Choiban, Oikos, or Trader Joe's brand are great picks for this thick, creamy, protein-packed treat. But the winner in taste tests (national and my own) is Fage. Pronounced Fai-yay(!), this yogurt contains double protein and double probiotics since the extra liquid is strained, leaving a more concentrated dairy product. Pick lower sugar options still. Fage offers a peach, cherry, strawberry, honey, and plain in 0, 2, or 4% (whole) varieties. Honey has the most sugar and plain wins in my boat. It is sweet enough after adding some of the frozen fruit you saved on. Sprinkle some Stevia and flax seed and you have a healthy bedtime snack or mid-morning pick up. Also, stick with the 0 or 2% to avoid a lot of saturated fats. If you have a hard time with the bigger price tag, think about this - instead of paying for high fructose corn syrup, you are spending your money on good quality protein!

Save - Regular Eggs

I actually disagree with RW on this one.
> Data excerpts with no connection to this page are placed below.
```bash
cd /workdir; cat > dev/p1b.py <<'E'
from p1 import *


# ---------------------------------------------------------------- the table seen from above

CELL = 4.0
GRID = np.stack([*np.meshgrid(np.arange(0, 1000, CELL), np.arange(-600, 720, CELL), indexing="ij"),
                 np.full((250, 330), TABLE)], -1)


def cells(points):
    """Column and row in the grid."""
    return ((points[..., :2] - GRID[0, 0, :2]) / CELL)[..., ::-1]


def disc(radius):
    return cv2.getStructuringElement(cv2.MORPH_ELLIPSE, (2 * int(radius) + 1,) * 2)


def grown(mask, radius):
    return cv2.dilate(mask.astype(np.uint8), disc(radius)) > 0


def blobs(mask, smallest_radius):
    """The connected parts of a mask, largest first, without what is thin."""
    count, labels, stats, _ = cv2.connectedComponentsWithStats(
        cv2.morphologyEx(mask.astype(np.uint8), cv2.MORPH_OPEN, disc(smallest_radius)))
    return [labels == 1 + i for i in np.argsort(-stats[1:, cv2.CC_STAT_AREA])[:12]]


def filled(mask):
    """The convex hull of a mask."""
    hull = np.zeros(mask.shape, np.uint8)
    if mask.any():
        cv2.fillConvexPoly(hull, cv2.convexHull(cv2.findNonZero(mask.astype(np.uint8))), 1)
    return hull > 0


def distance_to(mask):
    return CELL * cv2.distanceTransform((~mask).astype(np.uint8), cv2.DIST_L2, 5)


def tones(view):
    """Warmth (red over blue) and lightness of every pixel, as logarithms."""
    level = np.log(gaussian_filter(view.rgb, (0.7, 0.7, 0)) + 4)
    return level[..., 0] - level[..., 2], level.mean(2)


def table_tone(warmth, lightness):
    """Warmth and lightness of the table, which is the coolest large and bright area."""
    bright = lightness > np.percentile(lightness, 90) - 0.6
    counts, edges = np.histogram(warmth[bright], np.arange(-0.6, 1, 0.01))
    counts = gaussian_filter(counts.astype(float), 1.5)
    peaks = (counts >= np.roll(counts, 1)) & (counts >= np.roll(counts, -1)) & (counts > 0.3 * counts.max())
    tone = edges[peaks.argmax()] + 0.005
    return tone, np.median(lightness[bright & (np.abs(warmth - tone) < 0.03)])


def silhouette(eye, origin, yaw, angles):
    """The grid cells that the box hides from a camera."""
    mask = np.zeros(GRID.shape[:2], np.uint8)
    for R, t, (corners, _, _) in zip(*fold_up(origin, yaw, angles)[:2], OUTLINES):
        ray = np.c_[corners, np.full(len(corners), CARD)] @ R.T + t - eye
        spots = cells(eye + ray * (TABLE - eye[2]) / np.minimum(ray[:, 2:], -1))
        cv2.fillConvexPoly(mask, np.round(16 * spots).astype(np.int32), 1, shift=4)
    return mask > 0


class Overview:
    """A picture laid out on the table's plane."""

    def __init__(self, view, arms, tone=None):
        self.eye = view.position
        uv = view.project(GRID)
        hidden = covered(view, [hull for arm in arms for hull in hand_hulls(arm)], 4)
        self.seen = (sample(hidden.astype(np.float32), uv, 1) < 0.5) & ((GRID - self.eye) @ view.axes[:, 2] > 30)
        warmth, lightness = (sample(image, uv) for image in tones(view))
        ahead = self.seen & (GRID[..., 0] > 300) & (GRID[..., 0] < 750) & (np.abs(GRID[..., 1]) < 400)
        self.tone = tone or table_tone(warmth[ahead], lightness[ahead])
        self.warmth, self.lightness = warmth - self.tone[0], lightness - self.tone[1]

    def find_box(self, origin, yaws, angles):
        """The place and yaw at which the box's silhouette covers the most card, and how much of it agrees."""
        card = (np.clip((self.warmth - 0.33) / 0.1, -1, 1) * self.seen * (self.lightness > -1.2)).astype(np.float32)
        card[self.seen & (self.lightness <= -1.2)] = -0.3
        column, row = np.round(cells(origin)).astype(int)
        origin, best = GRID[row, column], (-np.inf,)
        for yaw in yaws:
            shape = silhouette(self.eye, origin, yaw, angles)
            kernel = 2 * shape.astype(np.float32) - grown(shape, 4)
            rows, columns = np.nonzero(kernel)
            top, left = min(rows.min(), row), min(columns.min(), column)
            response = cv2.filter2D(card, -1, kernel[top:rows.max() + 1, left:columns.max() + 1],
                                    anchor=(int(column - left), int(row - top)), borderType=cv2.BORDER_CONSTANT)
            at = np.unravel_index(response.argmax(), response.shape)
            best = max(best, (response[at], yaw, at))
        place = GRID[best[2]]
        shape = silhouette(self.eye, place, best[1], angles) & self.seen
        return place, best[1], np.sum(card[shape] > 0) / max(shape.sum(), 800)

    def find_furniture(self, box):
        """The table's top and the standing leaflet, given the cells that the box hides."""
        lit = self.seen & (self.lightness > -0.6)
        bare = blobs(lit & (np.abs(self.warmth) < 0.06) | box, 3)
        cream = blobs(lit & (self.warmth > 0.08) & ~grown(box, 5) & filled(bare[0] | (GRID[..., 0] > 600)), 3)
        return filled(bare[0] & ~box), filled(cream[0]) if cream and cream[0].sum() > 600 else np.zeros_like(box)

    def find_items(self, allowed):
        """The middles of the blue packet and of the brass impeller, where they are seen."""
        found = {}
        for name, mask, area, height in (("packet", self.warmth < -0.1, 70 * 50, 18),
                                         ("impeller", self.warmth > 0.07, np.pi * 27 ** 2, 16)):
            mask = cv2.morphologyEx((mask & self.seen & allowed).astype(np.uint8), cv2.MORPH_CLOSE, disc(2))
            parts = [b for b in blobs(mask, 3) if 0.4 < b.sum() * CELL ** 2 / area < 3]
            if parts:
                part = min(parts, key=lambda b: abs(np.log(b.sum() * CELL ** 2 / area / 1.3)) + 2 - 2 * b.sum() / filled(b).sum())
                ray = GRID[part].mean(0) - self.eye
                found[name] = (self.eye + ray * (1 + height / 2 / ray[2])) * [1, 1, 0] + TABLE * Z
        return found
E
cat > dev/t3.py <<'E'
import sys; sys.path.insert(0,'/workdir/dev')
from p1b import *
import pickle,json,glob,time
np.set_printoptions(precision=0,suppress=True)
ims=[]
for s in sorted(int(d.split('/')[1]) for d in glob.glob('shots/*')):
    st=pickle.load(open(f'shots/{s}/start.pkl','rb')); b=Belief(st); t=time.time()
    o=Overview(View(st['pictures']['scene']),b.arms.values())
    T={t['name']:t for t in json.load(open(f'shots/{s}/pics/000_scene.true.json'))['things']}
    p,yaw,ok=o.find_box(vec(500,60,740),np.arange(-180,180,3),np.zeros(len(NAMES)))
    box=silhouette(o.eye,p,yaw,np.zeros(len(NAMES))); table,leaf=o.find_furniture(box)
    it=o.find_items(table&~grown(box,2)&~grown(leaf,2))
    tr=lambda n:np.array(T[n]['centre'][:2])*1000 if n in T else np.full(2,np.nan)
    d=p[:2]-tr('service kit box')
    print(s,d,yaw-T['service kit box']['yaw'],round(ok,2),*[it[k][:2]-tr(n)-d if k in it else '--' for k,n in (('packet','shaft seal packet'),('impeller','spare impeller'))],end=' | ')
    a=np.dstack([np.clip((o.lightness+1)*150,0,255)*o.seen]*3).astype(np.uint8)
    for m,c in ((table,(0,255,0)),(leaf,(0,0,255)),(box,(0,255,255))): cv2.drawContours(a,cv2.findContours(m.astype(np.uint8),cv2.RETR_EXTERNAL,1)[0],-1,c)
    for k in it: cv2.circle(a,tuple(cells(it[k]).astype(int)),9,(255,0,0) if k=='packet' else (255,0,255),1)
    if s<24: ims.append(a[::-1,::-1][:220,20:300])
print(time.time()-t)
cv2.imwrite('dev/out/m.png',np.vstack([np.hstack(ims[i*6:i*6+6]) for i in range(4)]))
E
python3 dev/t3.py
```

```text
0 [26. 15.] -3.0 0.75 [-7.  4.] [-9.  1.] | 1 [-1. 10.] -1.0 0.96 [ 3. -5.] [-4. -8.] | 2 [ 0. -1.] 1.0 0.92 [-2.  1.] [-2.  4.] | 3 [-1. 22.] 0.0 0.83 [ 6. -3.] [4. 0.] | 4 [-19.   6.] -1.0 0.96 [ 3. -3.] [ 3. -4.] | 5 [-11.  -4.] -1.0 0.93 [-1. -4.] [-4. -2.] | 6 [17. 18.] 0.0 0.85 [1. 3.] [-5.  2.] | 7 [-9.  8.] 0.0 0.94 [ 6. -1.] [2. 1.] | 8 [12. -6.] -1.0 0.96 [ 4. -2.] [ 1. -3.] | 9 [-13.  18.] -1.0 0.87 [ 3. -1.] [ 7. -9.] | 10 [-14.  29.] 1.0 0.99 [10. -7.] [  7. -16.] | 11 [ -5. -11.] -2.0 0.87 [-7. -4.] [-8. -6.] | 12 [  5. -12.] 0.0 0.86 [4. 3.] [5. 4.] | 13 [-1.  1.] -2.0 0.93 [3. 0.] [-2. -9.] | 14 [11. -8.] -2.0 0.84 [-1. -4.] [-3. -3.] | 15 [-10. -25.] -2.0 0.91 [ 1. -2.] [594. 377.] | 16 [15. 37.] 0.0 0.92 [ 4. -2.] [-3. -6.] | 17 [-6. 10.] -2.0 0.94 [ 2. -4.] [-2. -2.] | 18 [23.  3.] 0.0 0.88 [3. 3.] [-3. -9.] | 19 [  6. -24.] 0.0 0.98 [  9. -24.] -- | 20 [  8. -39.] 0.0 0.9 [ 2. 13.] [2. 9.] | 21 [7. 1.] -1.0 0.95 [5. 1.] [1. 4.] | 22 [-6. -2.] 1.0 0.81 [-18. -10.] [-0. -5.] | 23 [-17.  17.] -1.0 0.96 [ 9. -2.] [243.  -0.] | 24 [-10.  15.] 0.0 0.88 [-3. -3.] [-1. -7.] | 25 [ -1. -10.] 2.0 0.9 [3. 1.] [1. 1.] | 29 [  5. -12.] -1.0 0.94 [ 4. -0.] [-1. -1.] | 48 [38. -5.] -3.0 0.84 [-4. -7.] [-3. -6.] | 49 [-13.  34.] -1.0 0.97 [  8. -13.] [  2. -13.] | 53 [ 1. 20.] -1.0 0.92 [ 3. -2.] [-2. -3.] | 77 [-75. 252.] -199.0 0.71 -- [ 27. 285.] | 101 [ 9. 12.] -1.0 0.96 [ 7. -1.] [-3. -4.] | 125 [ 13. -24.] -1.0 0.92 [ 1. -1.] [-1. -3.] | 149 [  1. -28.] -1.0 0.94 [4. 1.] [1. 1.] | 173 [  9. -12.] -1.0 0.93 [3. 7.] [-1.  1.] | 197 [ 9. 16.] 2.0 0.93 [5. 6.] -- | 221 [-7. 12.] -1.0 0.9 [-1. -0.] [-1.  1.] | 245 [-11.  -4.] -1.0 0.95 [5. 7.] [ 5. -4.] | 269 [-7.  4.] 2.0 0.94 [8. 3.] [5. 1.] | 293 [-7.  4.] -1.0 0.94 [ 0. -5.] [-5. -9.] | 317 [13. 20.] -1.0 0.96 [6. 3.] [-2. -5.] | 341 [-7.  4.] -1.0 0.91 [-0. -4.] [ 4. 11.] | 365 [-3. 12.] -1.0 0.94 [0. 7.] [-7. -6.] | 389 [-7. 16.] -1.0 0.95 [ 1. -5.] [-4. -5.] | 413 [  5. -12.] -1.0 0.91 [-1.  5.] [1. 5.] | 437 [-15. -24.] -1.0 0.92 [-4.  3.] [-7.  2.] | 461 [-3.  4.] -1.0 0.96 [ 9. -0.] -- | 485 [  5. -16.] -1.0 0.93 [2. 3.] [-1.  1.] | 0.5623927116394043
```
They suggest sticking with regular eggs instead of free-range eggs. Free-range eggs can pack more beta-carotene, omega-3s, and vitamin D than thier caged counterparts. RW argues that the USDA does not specify access and time the chickens have. This is actually true of other animals, such as cows. You do need to be aware of the manufacturers practices, but getting omega-3s from your eggs is a great idea. Also, why not support more humane treatment of the chickens as well?